Symptomatic relief and management of chronic (long-term), intractable pain and an adjunctive treatment in the management of post-surgical pain or post-traumatic acute pain.

TENS3000-Manual.pdf
  • A 2005 study showed that TENS has efficacy in the acute phase of severe low back injury, yielding statistically significant reductions in pain - proving to be a rapid, safe, noninvasive, non-drug-based, well-tolerated, easily administered analgesic (Acad. Emer. Med.; 12:607).

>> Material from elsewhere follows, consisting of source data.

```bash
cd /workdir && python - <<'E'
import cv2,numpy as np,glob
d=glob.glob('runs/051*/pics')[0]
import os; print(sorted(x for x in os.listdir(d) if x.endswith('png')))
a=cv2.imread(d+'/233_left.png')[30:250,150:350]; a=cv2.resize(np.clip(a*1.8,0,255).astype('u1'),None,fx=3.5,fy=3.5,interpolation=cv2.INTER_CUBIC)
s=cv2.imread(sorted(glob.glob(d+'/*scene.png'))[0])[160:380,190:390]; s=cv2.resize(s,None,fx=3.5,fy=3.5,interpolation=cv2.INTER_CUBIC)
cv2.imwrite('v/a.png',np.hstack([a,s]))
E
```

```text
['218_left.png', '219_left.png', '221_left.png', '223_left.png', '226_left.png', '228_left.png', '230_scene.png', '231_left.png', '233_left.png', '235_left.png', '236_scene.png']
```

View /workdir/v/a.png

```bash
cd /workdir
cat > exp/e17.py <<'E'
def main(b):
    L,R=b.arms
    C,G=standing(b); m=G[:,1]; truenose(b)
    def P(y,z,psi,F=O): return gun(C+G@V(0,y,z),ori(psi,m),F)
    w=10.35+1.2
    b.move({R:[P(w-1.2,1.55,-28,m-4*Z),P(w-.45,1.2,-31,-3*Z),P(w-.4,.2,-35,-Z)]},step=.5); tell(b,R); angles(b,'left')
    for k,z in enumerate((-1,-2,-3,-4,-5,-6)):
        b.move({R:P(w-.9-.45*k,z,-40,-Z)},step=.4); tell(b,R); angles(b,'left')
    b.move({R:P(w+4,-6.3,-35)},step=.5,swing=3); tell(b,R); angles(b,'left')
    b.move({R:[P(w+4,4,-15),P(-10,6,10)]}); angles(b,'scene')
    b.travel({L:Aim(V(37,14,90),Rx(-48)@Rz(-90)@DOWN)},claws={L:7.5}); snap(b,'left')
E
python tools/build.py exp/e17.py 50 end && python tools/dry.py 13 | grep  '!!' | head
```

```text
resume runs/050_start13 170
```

  • Another 2005 study found TENS to be a “useful therapy for the short-term relief of chronic low back pain” with pain scores dropping by 50%. The authors conclude that TENS should be considered where short-term pain relief is desired (J of Musculoskel Pain; 13(2):11).
  • A statistically robust TENS clinical trial, published in 2012 with 236 participants found highly significant reductions in pain intensity (P= 0.0003) with TENS treatment. Four times as many patients in the active TENS group reported a 50% or greater reduction in their chronic lumbar pain (Eur J of Pain 2012;16:656).